Reden ist nur Silber

Bei einem Prozess in Magdeburg entscheiden sich Zeugen, die Aussagen zu verweigern

Seit dem 05.04.2005 findet vor dem OLG Halle die Revisionsverhandlung gegen einen Magdeburger Genossen statt. Hintergrund: Ihm und zwei weiteren Angeklagten wurden mehrere Brandanschläge zur Last gelegt und die Bildung einer „terroristischen Vereinigung“ vorgeworfen. Das eigentliche Verfahren endete im Dezember 2003 mit Haftstrafen von zweieinhalb und zwei Jahren für Marco und Daniel und einem Freispruch aus Mangel an Beweisen für Carsten. Im Februar war die Revisionsverhandlung im Verfahren gegen Marco, in der das Urteil bestätigt wurde.

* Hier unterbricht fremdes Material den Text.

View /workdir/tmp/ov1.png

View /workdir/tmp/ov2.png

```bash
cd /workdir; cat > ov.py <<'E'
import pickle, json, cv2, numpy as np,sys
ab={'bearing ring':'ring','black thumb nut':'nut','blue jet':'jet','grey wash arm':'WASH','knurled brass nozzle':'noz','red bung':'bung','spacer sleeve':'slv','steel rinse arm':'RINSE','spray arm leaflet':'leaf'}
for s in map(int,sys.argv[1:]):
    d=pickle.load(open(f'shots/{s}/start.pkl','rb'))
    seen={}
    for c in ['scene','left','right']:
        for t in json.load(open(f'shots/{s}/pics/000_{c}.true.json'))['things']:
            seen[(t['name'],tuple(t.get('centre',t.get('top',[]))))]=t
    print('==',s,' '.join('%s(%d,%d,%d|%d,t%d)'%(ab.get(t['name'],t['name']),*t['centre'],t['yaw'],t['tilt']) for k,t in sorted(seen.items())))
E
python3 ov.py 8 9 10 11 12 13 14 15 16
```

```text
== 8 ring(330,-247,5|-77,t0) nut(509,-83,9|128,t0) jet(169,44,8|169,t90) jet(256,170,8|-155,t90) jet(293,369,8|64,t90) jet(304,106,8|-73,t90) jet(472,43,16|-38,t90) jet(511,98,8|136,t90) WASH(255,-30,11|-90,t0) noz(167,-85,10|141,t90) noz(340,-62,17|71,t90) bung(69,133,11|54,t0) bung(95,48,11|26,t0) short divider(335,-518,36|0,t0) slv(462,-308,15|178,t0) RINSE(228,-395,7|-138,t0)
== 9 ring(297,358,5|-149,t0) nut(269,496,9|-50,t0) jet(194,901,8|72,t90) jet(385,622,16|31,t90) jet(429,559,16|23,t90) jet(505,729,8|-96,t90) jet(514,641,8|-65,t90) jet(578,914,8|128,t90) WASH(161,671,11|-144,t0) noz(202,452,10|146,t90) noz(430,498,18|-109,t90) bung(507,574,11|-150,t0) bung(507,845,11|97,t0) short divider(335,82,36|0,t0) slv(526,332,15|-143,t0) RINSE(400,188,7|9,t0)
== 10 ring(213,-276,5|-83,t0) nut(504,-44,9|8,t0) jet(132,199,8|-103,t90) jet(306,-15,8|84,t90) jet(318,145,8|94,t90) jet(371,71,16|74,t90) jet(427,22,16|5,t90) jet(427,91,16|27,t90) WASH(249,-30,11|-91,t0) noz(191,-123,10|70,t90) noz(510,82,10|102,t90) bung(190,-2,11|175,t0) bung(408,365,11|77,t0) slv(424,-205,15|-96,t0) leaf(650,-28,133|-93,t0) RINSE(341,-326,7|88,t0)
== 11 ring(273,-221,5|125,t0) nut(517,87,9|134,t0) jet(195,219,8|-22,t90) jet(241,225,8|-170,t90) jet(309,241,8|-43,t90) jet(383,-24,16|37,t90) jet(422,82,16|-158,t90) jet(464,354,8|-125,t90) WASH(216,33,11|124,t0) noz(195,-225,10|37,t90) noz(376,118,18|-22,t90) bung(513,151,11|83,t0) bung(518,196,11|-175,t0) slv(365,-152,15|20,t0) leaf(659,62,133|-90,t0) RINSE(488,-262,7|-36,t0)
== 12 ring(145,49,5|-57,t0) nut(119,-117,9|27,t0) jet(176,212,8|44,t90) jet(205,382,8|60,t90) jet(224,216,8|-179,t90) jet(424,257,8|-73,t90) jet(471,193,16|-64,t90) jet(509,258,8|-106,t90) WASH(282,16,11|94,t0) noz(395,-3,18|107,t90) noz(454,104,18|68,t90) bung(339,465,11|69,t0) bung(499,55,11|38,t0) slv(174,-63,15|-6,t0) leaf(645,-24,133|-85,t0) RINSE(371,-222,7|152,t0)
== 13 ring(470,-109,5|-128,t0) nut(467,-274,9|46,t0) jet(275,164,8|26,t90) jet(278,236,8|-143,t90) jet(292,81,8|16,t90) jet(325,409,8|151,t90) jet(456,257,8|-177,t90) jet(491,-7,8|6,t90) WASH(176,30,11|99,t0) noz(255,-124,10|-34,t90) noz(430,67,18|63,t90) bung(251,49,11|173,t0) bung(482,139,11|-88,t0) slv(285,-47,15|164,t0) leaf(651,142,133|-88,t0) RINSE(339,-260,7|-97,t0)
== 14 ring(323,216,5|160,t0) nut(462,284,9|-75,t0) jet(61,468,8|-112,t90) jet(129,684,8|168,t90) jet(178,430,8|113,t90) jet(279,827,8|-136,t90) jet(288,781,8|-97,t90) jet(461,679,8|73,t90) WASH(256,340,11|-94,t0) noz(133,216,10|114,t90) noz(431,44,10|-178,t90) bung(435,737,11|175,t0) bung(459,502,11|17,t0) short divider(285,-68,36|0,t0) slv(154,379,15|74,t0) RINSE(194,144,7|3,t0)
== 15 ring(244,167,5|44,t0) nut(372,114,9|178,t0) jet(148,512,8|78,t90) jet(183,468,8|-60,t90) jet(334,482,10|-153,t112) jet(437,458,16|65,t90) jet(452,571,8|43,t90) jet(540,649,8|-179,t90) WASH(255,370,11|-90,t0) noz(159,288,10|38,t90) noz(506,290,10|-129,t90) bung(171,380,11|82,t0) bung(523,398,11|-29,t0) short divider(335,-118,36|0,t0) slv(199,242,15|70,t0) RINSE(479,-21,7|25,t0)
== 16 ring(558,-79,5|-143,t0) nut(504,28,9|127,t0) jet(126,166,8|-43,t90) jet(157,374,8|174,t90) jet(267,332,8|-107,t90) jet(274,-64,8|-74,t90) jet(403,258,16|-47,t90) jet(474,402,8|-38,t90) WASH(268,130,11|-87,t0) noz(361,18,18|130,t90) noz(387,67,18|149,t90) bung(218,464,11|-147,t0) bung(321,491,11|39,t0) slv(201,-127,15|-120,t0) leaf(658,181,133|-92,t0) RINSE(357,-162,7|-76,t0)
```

Im Vorfeld der aktuellen Verhandlung gab es in Magdeburg zahlreiche ZeugInnenvorladungen. Viele der davon Betroffenen wollen damit kollektiv umgehen und diskutieren aktuell ihre gemeinsame Vorgehensweise. Mehrere ZeugInnen haben sich aus politischen und persönlichen Gründen entschlossen, ihre Aussage zu verweigern. Sie nehmen damit bewußt Repressionsmaßnahmen wie Beugehaft in Kauf.

Aus diesem aktuellen Anlass wollen wir hier eine Diskussion anregen, welche aus unserer Sicht in den letzten Jahren zu kurz gekommen ist – Aussageverweigerung. Spätestens nach den §129a-Verfahren gegen die Antifastrukturen in Göttingen und Passau Mitte der 1990er Jahre ist das Thema Aussageverweigerung in der Linken in den Hintergrund getreten, obwohl es augenscheinlich in den letzten Jahren immer wieder Angriffe auf linke Strukturen gab und es sie weiterhin gibt. Die aktuellen Verfahren gegen GenossInnen aus Hamburg, denen Gründung einer kriminellen Vereinigung zur Last gelegt wird oder auch die Situation verschiedener Hausprojekte, wie der Rigaer 94 oder der York 59 in Berlin, sind Beispiele dafür. Auch Mitglieder verschiedener FAU-Gruppen waren bzw. sind immer wieder Repressalien ausgesetzt, wie zum Beispiel durch die Kriminalisierung von Veranstaltungen und Demonstrationen, in Form von Anzeigen bis hin zu „Verhinderungsgewahrsam“. Deshalb ist es wichtig, dass wir gemeinsam überlegen, wie wir unsere Strukturen schützen und uns gegen staatliche Repressionsmaßnahmen zur Wehr setzen können.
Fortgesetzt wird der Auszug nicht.